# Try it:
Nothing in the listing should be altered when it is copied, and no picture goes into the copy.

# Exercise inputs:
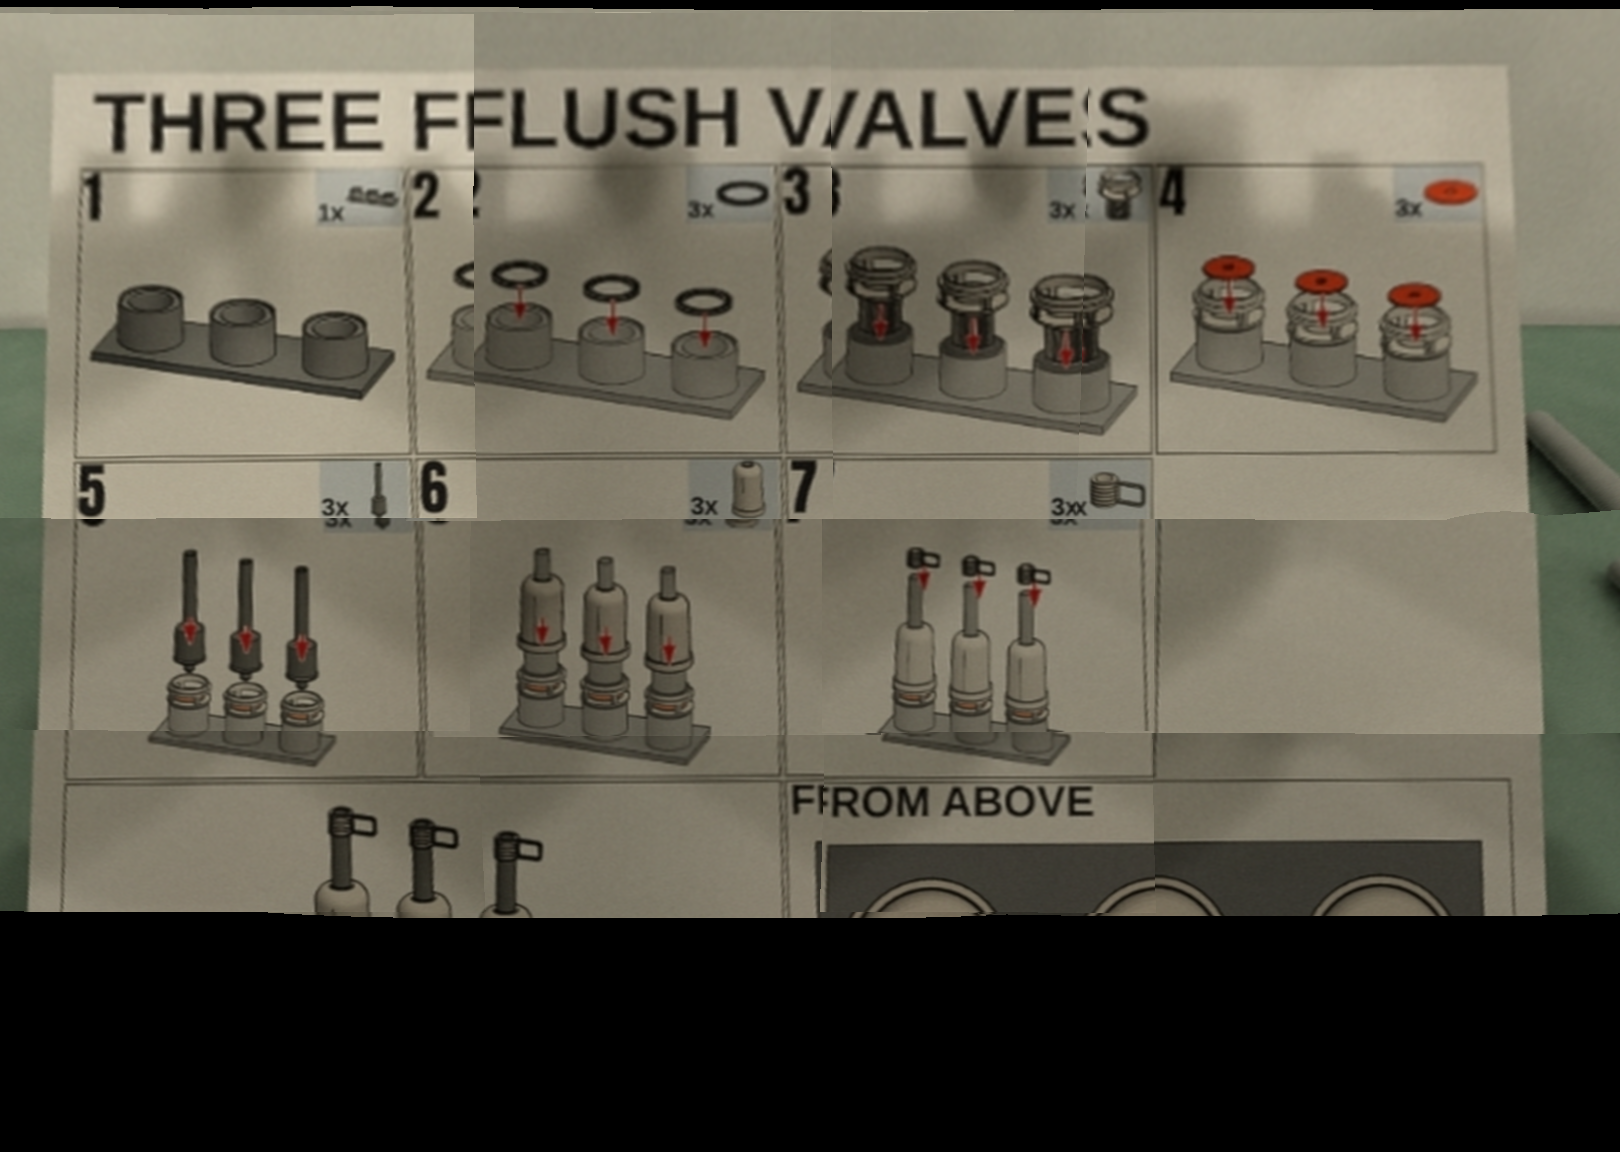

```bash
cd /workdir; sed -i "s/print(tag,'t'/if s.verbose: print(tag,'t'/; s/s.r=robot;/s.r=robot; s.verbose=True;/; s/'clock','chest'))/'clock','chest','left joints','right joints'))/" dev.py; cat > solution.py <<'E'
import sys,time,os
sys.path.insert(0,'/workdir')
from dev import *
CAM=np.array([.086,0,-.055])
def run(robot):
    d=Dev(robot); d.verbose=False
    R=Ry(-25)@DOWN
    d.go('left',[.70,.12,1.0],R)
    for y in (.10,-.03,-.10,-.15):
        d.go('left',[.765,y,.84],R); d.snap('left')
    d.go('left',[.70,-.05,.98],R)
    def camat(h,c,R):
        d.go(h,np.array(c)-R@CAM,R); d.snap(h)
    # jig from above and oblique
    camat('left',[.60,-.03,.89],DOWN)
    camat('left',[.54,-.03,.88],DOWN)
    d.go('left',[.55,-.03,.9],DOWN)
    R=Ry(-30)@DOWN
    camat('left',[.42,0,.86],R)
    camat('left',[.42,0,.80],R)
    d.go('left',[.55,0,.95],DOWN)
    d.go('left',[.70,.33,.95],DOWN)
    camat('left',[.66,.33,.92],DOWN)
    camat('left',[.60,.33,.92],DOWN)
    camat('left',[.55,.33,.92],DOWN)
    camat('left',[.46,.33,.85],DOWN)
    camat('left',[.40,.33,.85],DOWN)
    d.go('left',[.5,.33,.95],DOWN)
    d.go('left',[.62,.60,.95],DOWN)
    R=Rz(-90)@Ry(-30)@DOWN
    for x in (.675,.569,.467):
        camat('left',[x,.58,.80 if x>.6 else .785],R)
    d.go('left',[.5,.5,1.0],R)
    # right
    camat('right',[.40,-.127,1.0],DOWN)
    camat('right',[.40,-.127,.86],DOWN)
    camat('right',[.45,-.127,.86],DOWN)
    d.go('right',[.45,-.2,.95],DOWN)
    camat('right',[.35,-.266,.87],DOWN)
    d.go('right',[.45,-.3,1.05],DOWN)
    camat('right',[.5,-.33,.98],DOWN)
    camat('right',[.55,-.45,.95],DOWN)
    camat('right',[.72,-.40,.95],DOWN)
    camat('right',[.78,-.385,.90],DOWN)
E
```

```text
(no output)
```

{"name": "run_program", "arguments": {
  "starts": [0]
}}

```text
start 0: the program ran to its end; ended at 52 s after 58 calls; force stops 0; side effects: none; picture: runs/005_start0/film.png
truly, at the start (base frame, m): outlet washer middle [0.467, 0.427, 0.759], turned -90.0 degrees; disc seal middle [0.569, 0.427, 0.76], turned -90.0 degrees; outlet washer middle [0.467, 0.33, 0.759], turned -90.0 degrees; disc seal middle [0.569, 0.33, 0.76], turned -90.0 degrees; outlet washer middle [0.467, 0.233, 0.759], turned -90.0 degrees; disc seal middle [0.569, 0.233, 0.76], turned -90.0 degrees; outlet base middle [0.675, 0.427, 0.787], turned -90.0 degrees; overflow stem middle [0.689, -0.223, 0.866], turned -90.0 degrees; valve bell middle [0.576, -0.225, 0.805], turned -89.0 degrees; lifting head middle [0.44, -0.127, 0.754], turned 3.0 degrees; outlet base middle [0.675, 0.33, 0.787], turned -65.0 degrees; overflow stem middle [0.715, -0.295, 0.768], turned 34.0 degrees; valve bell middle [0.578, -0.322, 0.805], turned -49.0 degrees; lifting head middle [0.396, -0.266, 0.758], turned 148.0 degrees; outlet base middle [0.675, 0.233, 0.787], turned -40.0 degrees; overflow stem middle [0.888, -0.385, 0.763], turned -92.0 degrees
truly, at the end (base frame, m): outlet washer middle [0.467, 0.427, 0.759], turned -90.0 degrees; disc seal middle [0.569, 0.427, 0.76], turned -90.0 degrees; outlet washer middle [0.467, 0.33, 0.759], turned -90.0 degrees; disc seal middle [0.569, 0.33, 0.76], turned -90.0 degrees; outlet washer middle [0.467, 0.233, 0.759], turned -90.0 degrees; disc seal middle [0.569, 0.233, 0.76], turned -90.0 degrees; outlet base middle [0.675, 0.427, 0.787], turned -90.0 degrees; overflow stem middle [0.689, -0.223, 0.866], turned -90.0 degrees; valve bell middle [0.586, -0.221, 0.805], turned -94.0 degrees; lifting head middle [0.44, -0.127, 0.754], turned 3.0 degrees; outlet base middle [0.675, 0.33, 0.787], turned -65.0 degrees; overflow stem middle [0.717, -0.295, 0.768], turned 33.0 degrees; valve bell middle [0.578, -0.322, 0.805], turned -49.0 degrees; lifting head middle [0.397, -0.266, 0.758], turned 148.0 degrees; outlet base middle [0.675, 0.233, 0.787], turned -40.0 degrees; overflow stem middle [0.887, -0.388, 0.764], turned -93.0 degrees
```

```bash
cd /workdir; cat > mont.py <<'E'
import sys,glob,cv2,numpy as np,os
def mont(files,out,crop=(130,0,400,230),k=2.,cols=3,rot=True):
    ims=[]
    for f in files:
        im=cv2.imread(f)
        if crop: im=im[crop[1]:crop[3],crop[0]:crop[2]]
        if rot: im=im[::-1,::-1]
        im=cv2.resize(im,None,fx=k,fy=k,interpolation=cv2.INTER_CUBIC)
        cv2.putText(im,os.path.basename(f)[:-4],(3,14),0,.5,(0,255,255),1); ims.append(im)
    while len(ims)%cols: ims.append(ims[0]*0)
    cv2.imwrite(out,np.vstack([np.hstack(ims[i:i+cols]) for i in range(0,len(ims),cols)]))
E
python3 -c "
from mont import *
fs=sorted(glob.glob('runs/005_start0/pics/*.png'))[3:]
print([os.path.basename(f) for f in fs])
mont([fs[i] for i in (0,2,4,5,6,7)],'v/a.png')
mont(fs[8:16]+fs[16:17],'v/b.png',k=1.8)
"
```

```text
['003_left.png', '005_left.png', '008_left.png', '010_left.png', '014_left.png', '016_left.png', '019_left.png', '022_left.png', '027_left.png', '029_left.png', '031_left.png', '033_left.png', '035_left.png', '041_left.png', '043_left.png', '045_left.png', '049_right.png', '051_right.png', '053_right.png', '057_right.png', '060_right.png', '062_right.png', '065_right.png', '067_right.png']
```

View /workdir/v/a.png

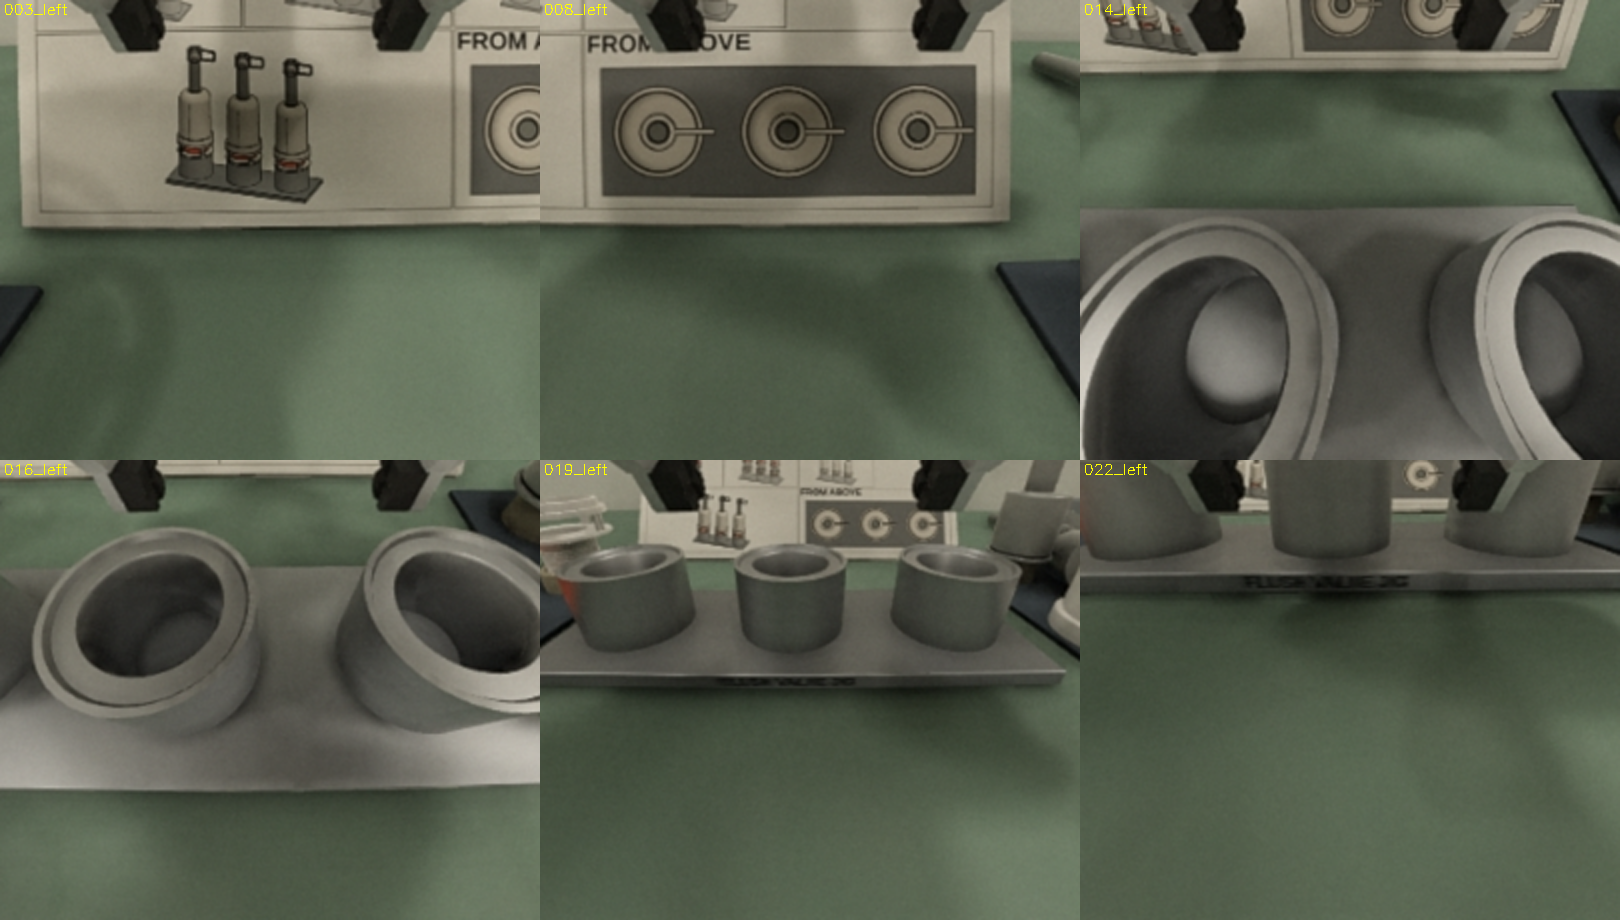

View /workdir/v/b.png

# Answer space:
```bash
cd /workdir; sed -i "s/print(tag,'t'/if s.verbose: print(tag,'t'/; s/s.r=robot;/s.r=robot; s.verbose=True;/; s/'clock','chest'))/'clock','chest','left joints','right joints'))/" dev.py; cat > solution.py <<'E'
import sys,time,os
sys.path.insert(0,'/workdir')
from dev import *
CAM=np.array([.086,0,-.055])
def run(robot):
    d=Dev(robot); d.verbose=False
    R=Ry(-25)@DOWN
    d.go('left',[.70,.12,1.0],R)
    for y in (.10,-.03,-.10,-.15):
        d.go('left',[.765,y,.84],R); d.snap('left')
    d.go('left',[.70,-.05,.98],R)
    def camat(h,c,R):
        d.go(h,np.array(c)-R@CAM,R); d.snap(h)
    # jig from above and oblique
    camat('left',[.60,-.03,.89],DOWN)
    camat('left',[.54,-.03,.88],DOWN)
    d.go('left',[.55,-.03,.9],DOWN)
    R=Ry(-30)@DOWN
    camat('left',[.42,0,.86],R)
    camat('left',[.42,0,.80],R)
    d.go('left',[.55,0,.95],DOWN)
    d.go('left',[.70,.33,.95],DOWN)
    camat('left',[.66,.33,.92],DOWN)
    camat('left',[.60,.33,.92],DOWN)
    camat('left',[.55,.33,.92],DOWN)
    camat('left',[.46,.33,.85],DOWN)
    camat('left',[.40,.33,.85],DOWN)
    d.go('left',[.5,.33,.95],DOWN)
    d.go('left',[.62,.60,.95],DOWN)
    R=Rz(-90)@Ry(-30)@DOWN
    for x in (.675,.569,.467):
        camat('left',[x,.58,.80 if x>.6 else .785],R)
    d.go('left',[.5,.5,1.0],R)
    # right
    camat('right',[.40,-.127,1.0],DOWN)
    camat('right',[.40,-.127,.86],DOWN)
    camat('right',[.45,-.127,.86],DOWN)
    d.go('right',[.45,-.2,.95],DOWN)
    camat('right',[.35,-.266,.87],DOWN)
    d.go('right',[.45,-.3,1.05],DOWN)
    camat('right',[.5,-.33,.98],DOWN)
    camat('right',[.55,-.45,.95],DOWN)
    camat('right',[.72,-.40,.95],DOWN)
    camat('right',[.78,-.385,.90],DOWN)
E
```

```text
(no output)
```

{"name": "run_program", "arguments": {
  "starts": [0]
}}

```text
start 0: the program ran to its end; ended at 52 s after 58 calls; force stops 0; side effects: none; picture: runs/005_start0/film.png
truly, at the start (base frame, m): outlet washer middle [0.467, 0.427, 0.759], turned -90.0 degrees; disc seal middle [0.569, 0.427, 0.76], turned -90.0 degrees; outlet washer middle [0.467, 0.33, 0.759], turned -90.0 degrees; disc seal middle [0.569, 0.33, 0.76], turned -90.0 degrees; outlet washer middle [0.467, 0.233, 0.759], turned -90.0 degrees; disc seal middle [0.569, 0.233, 0.76], turned -90.0 degrees; outlet base middle [0.675, 0.427, 0.787], turned -90.0 degrees; overflow stem middle [0.689, -0.223, 0.866], turned -90.0 degrees; valve bell middle [0.576, -0.225, 0.805], turned -89.0 degrees; lifting head middle [0.44, -0.127, 0.754], turned 3.0 degrees; outlet base middle [0.675, 0.33, 0.787], turned -65.0 degrees; overflow stem middle [0.715, -0.295, 0.768], turned 34.0 degrees; valve bell middle [0.578, -0.322, 0.805], turned -49.0 degrees; lifting head middle [0.396, -0.266, 0.758], turned 148.0 degrees; outlet base middle [0.675, 0.233, 0.787], turned -40.0 degrees; overflow stem middle [0.888, -0.385, 0.763], turned -92.0 degrees
truly, at the end (base frame, m): outlet washer middle [0.467, 0.427, 0.759], turned -90.0 degrees; disc seal middle [0.569, 0.427, 0.76], turned -90.0 degrees; outlet washer middle [0.467, 0.33, 0.759], turned -90.0 degrees; disc seal middle [0.569, 0.33, 0.76], turned -90.0 degrees; outlet washer middle [0.467, 0.233, 0.759], turned -90.0 degrees; disc seal middle [0.569, 0.233, 0.76], turned -90.0 degrees; outlet base middle [0.675, 0.427, 0.787], turned -90.0 degrees; overflow stem middle [0.689, -0.223, 0.866], turned -90.0 degrees; valve bell middle [0.586, -0.221, 0.805], turned -94.0 degrees; lifting head middle [0.44, -0.127, 0.754], turned 3.0 degrees; outlet base middle [0.675, 0.33, 0.787], turned -65.0 degrees; overflow stem middle [0.717, -0.295, 0.768], turned 33.0 degrees; valve bell middle [0.578, -0.322, 0.805], turned -49.0 degrees; lifting head middle [0.397, -0.266, 0.758], turned 148.0 degrees; outlet base middle [0.675, 0.233, 0.787], turned -40.0 degrees; overflow stem middle [0.887, -0.388, 0.764], turned -93.0 degrees
```

```bash
cd /workdir; cat > mont.py <<'E'
import sys,glob,cv2,numpy as np,os
def mont(files,out,crop=(130,0,400,230),k=2.,cols=3,rot=True):
    ims=[]
    for f in files:
        im=cv2.imread(f)
        if crop: im=im[crop[1]:crop[3],crop[0]:crop[2]]
        if rot: im=im[::-1,::-1]
        im=cv2.resize(im,None,fx=k,fy=k,interpolation=cv2.INTER_CUBIC)
        cv2.putText(im,os.path.basename(f)[:-4],(3,14),0,.5,(0,255,255),1); ims.append(im)
    while len(ims)%cols: ims.append(ims[0]*0)
    cv2.imwrite(out,np.vstack([np.hstack(ims[i:i+cols]) for i in range(0,len(ims),cols)]))
E
python3 -c "
from mont import *
fs=sorted(glob.glob('runs/005_start0/pics/*.png'))[3:]
print([os.path.basename(f) for f in fs])
mont([fs[i] for i in (0,2,4,5,6,7)],'v/a.png')
mont(fs[8:16]+fs[16:17],'v/b.png',k=1.8)
"
```

```text
['003_left.png', '005_left.png', '008_left.png', '010_left.png', '014_left.png', '016_left.png', '019_left.png', '022_left.png', '027_left.png', '029_left.png', '031_left.png', '033_left.png', '035_left.png', '041_left.png', '043_left.png', '045_left.png', '049_right.png', '051_right.png', '053_right.png', '057_right.png', '060_right.png', '062_right.png', '065_right.png', '067_right.png']
```

View /workdir/v/a.png


View /workdir/v/b.png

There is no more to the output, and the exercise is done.